Deviled Eggs with Old Bay Shrimp
Deviled Eggs with Old Bay Shrimp are easy to make and the perfect finger food for parties, potlucks or Easter.
1 lb Colossal Cooked Shrimp
1 cup white wine vinegar
12 hard-boiled eggs
1/2 cup mayonnaise
2 tablespoons dill pickle juice
1 teaspoon stone ground mustard
1 tablespoon hot sauce (optional)
1/2 teaspoon paprika (plus extra for garnishing)
1 teaspoon Old Bay seasoning
1/2 teaspoon salt
In a large bowl, combine cooked shrimp with 1 cup of white wine vinegar, refrigerate for 20-30 minutes.
Meanwhile, cut hard boiled eggs in half, and add egg yolks to a medium bowl, add the rest of the ingredients and stir until smooth.
Distribute the filling into the egg whites evenly.
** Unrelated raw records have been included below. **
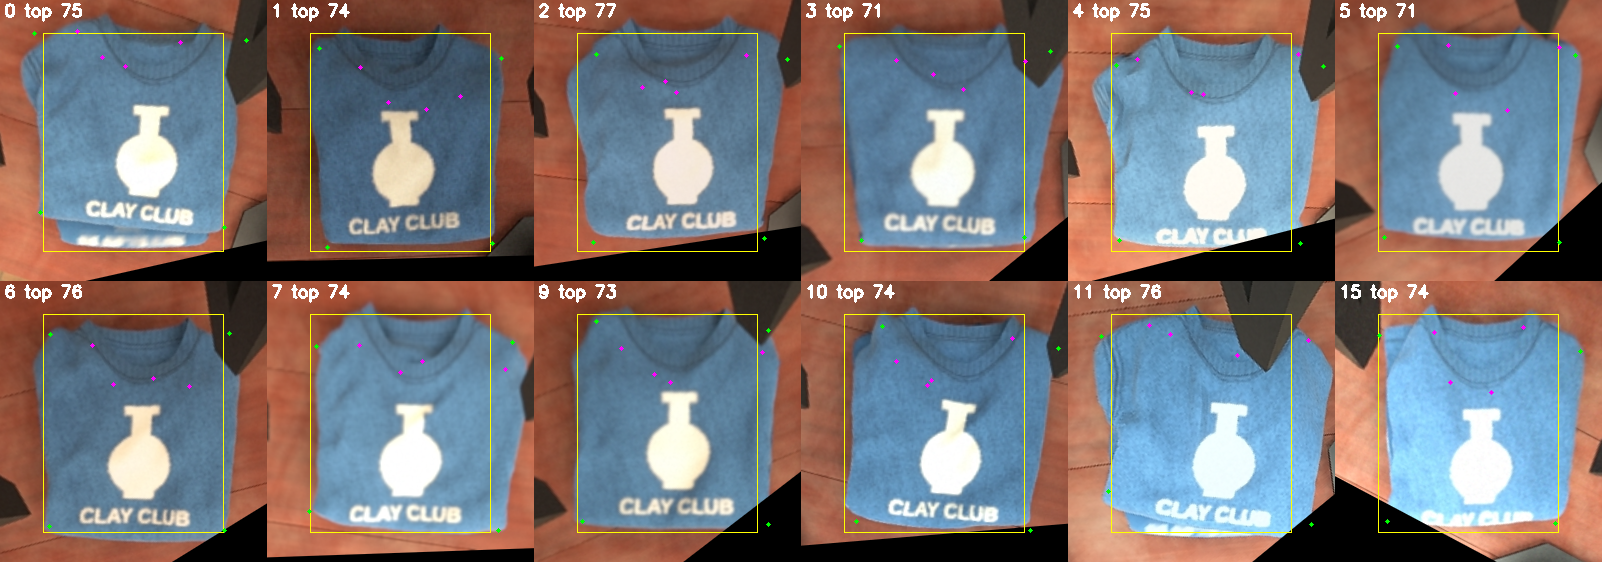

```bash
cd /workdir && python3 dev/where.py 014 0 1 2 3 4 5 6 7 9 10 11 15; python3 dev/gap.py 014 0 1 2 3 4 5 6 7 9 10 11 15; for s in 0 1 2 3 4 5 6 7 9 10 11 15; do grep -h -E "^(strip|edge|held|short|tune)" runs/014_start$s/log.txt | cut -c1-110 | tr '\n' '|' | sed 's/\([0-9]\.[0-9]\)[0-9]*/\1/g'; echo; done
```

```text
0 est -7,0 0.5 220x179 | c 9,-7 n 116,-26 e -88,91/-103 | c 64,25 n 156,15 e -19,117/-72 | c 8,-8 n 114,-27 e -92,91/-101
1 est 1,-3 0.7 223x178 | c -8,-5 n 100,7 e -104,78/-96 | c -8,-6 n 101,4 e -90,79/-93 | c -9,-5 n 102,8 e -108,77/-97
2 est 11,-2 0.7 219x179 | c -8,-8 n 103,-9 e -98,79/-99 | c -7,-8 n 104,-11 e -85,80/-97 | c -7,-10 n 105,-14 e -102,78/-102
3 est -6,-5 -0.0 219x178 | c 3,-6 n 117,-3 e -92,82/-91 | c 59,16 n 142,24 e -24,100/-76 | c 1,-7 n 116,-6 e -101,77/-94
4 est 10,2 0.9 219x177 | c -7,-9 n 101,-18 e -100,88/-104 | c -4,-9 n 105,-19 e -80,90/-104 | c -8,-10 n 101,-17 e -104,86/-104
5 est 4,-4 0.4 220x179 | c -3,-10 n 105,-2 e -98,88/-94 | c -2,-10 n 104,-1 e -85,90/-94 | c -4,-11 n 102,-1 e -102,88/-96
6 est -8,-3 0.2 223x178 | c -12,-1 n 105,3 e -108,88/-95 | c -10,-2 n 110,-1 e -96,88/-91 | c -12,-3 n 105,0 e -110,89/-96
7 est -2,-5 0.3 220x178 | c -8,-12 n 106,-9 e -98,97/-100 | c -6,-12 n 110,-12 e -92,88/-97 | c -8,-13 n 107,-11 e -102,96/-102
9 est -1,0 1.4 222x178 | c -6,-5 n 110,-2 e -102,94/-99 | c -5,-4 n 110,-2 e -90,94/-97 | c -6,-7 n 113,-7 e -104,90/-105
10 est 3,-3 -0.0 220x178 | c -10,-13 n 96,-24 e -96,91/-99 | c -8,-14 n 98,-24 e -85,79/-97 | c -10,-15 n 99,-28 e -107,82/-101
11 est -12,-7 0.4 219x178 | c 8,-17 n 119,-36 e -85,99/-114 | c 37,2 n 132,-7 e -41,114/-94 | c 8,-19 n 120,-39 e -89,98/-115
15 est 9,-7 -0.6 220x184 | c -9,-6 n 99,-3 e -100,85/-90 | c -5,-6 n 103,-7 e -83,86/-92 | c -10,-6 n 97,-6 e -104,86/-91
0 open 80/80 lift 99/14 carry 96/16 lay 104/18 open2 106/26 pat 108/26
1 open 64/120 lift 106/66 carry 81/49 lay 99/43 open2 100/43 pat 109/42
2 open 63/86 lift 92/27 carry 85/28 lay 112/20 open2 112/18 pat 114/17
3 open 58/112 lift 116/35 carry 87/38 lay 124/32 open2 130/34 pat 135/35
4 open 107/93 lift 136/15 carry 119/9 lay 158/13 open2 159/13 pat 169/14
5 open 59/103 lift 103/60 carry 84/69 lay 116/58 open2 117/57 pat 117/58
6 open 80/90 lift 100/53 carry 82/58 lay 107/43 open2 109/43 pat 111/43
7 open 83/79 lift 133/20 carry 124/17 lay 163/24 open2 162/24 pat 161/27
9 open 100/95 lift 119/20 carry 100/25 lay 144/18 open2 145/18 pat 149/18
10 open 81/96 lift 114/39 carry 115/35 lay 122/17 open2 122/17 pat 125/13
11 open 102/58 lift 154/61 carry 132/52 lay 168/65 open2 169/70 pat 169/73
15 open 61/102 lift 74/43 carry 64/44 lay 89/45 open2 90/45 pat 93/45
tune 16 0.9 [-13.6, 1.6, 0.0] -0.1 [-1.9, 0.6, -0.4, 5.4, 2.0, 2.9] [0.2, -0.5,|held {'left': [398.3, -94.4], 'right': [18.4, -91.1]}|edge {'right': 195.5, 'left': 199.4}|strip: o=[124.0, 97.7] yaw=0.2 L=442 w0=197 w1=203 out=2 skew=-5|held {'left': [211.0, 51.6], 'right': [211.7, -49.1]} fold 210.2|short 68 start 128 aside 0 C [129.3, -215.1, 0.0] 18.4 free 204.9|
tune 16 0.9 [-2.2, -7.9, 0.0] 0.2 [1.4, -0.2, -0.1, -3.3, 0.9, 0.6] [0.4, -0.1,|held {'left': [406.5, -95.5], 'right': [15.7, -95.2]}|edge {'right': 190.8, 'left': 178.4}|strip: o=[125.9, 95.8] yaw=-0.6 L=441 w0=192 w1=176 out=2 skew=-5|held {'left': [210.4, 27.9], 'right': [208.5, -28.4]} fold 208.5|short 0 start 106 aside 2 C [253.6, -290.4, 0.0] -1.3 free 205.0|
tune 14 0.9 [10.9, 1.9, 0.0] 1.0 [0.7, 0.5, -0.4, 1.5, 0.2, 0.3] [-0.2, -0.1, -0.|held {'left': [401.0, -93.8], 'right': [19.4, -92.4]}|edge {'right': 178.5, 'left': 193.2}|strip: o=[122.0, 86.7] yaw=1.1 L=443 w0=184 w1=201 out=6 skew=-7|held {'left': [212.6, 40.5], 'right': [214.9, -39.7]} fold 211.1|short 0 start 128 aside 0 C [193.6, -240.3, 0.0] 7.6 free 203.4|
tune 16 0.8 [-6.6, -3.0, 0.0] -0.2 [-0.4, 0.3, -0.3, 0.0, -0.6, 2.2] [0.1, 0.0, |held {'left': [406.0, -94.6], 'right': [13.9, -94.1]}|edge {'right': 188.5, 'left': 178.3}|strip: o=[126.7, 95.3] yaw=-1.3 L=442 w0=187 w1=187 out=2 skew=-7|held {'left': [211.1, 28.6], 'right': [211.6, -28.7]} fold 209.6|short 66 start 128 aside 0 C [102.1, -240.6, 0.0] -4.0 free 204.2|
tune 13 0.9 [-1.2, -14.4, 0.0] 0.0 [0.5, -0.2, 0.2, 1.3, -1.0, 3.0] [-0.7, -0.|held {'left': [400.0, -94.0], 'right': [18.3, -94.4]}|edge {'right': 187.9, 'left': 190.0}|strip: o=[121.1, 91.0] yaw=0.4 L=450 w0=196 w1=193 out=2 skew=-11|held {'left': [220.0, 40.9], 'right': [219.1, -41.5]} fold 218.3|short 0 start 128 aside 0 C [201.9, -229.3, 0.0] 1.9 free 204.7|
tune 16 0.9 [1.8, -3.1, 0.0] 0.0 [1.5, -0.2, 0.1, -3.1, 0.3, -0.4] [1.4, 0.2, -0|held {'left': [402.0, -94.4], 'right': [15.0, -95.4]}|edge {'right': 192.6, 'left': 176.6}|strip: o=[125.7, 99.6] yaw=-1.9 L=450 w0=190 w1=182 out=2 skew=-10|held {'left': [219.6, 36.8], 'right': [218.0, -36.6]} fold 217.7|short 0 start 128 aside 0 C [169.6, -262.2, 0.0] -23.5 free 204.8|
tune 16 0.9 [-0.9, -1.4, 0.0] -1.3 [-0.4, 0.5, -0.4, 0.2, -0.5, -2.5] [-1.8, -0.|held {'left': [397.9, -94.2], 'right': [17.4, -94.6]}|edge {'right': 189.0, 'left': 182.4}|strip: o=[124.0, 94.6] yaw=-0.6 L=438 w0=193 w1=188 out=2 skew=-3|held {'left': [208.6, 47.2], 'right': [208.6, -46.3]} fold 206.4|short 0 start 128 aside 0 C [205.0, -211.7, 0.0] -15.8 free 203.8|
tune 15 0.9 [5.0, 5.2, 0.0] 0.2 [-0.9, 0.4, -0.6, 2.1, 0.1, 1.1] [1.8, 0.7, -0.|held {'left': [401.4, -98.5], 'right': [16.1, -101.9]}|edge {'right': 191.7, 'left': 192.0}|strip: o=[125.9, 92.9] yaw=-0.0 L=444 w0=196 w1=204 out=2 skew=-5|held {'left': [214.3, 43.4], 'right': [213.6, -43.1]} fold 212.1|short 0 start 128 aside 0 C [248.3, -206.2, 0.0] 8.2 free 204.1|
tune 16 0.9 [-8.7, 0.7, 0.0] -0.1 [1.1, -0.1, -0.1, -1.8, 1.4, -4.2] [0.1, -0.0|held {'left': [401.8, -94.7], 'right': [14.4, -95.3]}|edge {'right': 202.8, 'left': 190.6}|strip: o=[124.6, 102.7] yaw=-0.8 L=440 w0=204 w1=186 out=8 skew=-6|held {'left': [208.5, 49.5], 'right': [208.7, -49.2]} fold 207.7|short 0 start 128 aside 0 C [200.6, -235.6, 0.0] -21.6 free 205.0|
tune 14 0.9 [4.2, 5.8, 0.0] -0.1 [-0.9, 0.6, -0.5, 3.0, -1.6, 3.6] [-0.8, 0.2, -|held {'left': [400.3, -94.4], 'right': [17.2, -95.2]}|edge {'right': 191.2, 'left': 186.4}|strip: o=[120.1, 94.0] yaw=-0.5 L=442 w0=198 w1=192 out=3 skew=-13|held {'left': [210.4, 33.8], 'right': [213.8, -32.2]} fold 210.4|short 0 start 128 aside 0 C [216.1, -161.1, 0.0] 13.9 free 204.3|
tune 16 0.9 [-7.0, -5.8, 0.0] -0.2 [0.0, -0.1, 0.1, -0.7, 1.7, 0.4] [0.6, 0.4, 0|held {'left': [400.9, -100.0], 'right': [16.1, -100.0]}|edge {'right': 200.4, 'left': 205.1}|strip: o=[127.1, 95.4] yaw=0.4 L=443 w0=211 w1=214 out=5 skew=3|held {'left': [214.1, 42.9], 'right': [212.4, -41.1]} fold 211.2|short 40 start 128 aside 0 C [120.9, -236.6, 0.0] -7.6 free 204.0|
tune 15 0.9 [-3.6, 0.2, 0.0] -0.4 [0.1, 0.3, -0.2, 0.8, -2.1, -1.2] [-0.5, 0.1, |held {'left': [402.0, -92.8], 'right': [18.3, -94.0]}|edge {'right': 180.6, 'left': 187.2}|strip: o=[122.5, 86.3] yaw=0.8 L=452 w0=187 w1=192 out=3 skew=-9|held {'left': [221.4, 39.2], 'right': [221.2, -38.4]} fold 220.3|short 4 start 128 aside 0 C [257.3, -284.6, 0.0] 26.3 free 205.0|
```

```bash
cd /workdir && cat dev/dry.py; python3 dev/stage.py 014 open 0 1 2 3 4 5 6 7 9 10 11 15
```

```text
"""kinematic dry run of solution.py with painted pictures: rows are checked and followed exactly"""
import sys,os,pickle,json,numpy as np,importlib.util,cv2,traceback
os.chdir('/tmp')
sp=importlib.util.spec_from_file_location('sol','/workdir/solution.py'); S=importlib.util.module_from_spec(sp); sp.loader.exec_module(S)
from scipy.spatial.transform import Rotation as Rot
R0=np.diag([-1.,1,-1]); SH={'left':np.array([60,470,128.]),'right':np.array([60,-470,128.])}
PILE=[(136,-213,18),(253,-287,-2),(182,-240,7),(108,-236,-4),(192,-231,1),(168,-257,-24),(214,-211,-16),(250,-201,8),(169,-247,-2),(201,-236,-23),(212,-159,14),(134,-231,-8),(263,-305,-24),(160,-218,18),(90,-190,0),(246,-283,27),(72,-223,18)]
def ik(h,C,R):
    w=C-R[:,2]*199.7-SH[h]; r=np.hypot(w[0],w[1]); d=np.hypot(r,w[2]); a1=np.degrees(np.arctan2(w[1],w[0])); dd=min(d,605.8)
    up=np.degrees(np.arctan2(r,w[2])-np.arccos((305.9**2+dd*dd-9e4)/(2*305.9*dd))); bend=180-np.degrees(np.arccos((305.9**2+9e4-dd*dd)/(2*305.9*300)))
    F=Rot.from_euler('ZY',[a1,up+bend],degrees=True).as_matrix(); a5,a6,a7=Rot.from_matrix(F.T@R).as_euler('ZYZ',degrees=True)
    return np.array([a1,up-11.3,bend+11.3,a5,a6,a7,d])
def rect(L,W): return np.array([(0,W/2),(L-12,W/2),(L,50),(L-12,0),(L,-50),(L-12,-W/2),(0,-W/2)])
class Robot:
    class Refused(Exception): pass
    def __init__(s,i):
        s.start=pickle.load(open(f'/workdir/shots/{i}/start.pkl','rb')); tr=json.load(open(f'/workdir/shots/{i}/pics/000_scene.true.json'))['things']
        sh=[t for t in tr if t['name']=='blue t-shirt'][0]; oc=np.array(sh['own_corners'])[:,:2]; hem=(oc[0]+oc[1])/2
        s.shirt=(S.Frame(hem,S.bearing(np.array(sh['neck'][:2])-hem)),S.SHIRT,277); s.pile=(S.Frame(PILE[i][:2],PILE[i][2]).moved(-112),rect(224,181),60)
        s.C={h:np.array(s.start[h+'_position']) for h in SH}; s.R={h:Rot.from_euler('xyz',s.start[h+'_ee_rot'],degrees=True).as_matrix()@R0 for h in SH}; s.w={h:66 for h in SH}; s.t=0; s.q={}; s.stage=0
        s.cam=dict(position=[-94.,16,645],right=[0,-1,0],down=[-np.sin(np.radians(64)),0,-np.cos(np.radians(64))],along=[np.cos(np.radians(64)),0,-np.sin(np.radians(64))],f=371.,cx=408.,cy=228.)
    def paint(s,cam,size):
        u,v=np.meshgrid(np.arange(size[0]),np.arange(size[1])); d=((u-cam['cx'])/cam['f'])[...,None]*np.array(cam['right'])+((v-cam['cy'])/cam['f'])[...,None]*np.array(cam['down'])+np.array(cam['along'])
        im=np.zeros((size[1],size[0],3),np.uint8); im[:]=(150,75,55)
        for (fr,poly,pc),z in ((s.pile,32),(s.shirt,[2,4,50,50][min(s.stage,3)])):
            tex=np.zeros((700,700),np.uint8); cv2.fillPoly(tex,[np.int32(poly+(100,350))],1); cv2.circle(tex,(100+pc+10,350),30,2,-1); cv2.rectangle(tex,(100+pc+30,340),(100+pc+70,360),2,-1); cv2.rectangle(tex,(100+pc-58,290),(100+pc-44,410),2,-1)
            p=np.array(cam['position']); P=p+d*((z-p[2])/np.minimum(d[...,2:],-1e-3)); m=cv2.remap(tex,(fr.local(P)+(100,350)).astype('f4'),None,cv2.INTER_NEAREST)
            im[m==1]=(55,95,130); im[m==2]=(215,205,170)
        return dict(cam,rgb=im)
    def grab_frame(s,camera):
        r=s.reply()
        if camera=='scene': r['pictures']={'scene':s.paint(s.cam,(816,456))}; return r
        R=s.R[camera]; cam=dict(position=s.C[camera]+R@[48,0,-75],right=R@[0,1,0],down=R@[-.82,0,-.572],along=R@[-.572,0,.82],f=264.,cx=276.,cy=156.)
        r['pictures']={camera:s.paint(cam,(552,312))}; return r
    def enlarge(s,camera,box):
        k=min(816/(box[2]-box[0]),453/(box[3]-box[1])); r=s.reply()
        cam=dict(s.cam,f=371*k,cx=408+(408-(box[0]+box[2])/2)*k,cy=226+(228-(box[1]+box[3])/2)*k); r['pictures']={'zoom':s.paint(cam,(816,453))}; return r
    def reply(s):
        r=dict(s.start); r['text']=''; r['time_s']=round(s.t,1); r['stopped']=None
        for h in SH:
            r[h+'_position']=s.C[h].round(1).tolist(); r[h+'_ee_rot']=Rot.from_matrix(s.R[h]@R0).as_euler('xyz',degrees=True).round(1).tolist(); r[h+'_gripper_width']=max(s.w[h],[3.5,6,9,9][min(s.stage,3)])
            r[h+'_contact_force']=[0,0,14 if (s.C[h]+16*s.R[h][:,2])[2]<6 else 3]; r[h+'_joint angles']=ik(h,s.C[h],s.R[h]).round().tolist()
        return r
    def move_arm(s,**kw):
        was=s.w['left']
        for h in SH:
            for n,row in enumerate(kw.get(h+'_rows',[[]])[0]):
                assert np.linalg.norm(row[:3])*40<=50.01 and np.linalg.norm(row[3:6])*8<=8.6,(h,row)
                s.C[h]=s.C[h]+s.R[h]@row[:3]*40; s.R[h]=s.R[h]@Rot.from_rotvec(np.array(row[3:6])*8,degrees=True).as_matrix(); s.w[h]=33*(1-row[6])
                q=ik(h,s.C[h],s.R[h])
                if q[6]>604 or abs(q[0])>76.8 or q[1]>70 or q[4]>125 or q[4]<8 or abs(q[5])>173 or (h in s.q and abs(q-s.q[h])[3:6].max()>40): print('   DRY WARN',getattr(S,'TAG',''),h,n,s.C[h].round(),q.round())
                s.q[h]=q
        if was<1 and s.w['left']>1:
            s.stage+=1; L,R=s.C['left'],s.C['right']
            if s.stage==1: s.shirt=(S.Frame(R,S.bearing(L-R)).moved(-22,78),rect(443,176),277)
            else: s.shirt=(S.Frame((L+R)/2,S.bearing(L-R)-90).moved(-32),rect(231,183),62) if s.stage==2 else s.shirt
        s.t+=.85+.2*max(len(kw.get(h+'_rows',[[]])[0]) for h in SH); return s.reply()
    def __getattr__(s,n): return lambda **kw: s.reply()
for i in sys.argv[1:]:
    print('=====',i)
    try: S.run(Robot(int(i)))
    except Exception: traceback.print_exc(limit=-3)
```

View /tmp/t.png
To make the eggs more festive, add the filling to a piping bag fitted with a large star attachment.
Drain the shrimp, place on paper towel and pat dry.
Top each deviled egg with a pickled shrimp, sprinkle some paprika and Old Bay on top. Garnish with green onions and fresh dill. Serve immediately.